Drogue: le «tout répressif» minerait le modèle genevois

A Genève, la politique en matière de dépendance aux drogues a été menée dans la durée, sous l’égide de plusieurs conseillers d’Etat, sans polémique, sans heurts politiques, sans création de scène ouverte.

A Genève, la politique en matière de dépendance aux drogues a été menée dans la durée, sous l’égide de plusieurs conseillers d’Etat, sans polémique, sans heurts politiques, sans création de scène ouverte.

Cette politique d’avant-garde a servi de modèle à ce qui est devenu la politique de la Suisse en la matière. Elle est appelée parfois des trois et parfois des quatre piliers: la prévention et l’éducation à la santé; la prise en charge sociale et sanitaire; et la répression. Ceci a été possible parce que (c’est suffisamment rare pour être souligné), trois départements ont su travailler la main dans la main, aussi sous l’égide de plusieurs conseillers d’Etat fort divers: l’instruction publique, l’action sociale et la santé (aujourd’hui séparé en deux entités distinctes) et le département de justice et police (devenu le département des institutions).

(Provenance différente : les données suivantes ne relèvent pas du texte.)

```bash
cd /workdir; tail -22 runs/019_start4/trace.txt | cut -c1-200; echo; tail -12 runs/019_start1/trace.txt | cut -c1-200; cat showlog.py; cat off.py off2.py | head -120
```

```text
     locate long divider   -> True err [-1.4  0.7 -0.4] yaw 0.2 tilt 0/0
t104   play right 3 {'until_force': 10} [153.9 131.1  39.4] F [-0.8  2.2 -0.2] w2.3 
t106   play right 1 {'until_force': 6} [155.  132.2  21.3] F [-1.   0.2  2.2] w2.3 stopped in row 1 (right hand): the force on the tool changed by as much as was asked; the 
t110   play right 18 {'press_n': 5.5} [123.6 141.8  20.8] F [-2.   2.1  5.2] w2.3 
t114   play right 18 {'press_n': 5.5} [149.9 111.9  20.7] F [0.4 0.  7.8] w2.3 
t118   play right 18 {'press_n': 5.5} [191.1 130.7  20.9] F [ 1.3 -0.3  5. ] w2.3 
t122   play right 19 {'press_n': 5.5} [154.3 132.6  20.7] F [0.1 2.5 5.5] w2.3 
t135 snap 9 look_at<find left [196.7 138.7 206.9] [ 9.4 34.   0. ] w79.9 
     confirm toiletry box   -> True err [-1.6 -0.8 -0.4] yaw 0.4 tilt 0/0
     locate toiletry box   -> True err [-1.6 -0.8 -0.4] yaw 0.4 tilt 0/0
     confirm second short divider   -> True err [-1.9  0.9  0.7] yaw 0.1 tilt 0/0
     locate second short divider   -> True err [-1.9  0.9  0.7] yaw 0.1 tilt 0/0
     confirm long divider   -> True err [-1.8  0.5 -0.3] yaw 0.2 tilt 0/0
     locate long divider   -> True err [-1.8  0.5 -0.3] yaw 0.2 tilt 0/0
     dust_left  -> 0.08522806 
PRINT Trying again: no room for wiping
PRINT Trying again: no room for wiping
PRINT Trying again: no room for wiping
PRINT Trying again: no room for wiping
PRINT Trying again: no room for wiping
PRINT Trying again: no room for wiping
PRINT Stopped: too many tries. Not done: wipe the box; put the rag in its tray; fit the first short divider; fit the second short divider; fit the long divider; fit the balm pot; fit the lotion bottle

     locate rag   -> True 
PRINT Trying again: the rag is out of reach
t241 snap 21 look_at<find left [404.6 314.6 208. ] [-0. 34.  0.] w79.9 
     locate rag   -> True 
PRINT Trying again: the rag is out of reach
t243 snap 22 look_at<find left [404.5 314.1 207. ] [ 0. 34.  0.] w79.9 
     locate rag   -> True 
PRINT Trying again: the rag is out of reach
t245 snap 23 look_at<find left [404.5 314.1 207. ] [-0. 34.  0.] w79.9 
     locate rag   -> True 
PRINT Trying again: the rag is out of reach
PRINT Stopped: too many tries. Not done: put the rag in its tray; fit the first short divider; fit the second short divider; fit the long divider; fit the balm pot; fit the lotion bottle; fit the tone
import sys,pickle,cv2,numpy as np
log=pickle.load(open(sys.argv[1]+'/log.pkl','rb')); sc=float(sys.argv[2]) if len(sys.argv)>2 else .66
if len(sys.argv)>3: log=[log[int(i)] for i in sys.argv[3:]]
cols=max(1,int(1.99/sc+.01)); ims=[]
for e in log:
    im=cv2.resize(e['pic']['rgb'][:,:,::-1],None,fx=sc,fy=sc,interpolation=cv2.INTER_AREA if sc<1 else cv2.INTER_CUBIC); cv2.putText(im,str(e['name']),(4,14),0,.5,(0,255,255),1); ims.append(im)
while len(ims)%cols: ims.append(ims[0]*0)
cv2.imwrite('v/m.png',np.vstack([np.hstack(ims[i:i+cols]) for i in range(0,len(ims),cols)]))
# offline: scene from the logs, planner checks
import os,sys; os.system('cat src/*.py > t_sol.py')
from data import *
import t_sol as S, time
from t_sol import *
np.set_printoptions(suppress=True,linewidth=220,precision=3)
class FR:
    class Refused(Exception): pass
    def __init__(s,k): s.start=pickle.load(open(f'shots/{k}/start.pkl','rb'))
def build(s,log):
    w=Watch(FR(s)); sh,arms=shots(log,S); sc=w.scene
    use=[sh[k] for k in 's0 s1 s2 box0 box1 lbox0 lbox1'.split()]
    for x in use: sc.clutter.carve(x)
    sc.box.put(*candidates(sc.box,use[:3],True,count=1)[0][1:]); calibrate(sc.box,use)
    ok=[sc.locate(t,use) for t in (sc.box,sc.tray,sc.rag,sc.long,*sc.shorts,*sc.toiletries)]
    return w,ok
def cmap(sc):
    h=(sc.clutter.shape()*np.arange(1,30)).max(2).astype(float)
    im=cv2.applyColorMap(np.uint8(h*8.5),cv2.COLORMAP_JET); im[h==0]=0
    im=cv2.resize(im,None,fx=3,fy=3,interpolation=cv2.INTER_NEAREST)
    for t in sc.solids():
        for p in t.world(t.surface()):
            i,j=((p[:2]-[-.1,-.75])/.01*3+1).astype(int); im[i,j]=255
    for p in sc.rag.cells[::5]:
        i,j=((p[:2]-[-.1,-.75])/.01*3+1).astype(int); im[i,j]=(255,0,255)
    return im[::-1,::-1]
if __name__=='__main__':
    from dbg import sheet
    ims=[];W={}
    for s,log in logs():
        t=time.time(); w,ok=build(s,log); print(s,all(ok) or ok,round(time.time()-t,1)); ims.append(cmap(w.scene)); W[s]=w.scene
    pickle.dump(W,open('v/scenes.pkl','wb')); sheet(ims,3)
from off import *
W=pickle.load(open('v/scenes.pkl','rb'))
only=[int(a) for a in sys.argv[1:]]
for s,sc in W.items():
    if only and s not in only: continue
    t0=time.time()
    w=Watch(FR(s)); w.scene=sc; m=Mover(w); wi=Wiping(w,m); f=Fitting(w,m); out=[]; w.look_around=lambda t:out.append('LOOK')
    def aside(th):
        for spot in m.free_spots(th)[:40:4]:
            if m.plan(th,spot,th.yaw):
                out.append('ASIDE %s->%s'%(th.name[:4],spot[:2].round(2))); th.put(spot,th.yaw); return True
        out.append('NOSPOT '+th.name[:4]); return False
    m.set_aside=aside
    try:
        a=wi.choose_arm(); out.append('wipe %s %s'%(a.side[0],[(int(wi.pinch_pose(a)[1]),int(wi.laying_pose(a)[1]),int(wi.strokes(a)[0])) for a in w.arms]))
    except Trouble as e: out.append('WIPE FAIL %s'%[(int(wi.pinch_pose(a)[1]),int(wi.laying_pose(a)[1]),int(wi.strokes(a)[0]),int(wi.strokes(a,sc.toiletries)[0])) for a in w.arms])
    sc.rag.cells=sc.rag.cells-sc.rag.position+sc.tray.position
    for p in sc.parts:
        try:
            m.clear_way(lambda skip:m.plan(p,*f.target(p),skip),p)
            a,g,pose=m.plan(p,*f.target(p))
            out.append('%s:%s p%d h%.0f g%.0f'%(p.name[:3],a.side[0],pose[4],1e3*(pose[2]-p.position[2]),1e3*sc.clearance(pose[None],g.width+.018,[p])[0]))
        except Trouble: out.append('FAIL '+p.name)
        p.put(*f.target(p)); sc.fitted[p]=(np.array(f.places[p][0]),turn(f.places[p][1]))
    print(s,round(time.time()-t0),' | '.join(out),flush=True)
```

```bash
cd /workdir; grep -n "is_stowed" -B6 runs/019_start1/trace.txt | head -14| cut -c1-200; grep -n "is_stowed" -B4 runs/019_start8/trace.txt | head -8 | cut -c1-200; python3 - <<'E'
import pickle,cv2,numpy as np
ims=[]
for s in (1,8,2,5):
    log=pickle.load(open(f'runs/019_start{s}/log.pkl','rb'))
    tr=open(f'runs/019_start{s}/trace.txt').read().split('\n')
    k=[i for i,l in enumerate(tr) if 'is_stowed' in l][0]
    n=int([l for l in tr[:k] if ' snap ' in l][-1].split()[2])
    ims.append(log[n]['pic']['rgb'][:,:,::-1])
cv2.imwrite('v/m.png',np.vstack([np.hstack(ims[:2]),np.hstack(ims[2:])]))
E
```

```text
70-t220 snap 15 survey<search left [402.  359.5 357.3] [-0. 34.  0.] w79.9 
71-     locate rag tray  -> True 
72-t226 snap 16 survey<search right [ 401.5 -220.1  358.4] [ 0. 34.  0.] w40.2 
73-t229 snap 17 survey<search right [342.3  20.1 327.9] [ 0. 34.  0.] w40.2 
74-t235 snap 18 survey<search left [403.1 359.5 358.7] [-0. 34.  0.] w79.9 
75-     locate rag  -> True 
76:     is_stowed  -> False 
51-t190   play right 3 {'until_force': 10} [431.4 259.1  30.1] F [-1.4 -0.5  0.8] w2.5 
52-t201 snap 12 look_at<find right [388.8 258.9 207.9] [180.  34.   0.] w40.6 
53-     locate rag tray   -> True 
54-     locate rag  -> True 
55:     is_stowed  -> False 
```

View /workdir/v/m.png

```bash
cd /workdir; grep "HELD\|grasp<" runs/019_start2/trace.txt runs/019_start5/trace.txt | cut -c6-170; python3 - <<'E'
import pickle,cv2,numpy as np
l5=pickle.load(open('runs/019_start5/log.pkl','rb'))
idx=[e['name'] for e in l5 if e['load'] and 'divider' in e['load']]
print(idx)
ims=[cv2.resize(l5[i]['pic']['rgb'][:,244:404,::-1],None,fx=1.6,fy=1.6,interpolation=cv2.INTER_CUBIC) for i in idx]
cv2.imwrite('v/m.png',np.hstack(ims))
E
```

Toute velléité de dissocier ces piliers ou d’en privilégier un est vouée à l’échec et entraînerait un coûteux gaspillage, singulièrement le tout répressif (voir Tribune du 22 avril). Ces phénomènes sont visibles chaque jour dans divers autres pays Il y a lieu donc de rappeler des notions de base.

Premièrement, toutes les sociétés humaines ou presque, ont connu des dépendances sous diverses formes (produit ou comportement). Eradiquer la toxicomanie est une chimère dangereuse, bafouant les droits humains élémentaires.

Deuxièmement, les personnes dépendantes ne tombent pas du ciel. Elles sont nos enfants, nos frères et nos soeurs. Inutile d’aller les chercher sur Sirius donc ou d’essayer de les y envoyer.

Troisièmement, la police, les pédagogues, les travailleurs sociaux et les agents de la santé doivent travailler ensemble et se respecter. C’était le «miracle» de Genève et cela doit être préservé. Nul ne doit demander à l’autre de ne pas faire son travail sous prétexte de devoir faire le sien.

Quatrièmement, ce «miracle de Genève» était dû à une commission mixte (public privé) intégrant toutes celles et tous ceux qui se trouvaient impliqué-e-s dans cette entreprise, y inclus police et juges. Cela a permis la créativité et la concertation. Corollaire: Genève a pu créer des équipements remarquables qui ne doivent pas être démolis par l’actuel climat politique en matière de finances.

Cinquièmement, toxicomanie ou autres phénomènes sociaux contemporains exigent:

  • un domaine public éclairé fortement dans tous ses recoins;
  • aucune portion du territoire cantonal où la police ne pénètre pas;
  • une intolérance à toute tentative de constituer ne serait-ce qu’un embryon de scène ouverte, par une politique d’information préalable indiquant constamment les lieux où une aide est disponible;
  • des forces de l’ordre bien visibles partout.

Ce dispositif à un prix, mais il est probablement beaucoup moins cher que certaines dérives. A ce propos, il ne paraît pas excessif d’exiger un surcroît de créativité à la commission mixte et un regain d’intérêt constructif pour ce domaine de la part des responsables politiques concernés au premier chef, le social et la santé, en collaboration constante avec l’instruction publique et les institutions.

Sixièmement, depuis vingt ans, tout le monde s’accorde à dire que la loi fédérale de 1951/1975 est inapplicable. Mais nous sommes très divisés sur ce qu’il faudrait pour remplacer ce texte

En tout cas, il n’est pas possible de bâtir une politique en matière de toxicomanie en partant du produit. Il n’y a ni produit anodin, ni produit diabolique. Il n’y a pas deux êtres humains qui réagissent de la même manière au même produit, légal ou illégal. Qui se souvient du rapport Schild? Monsieur Couchepin, ayez le courage de sortir ce document de vos tiroirs et mettons-nous tous et toutes au travail.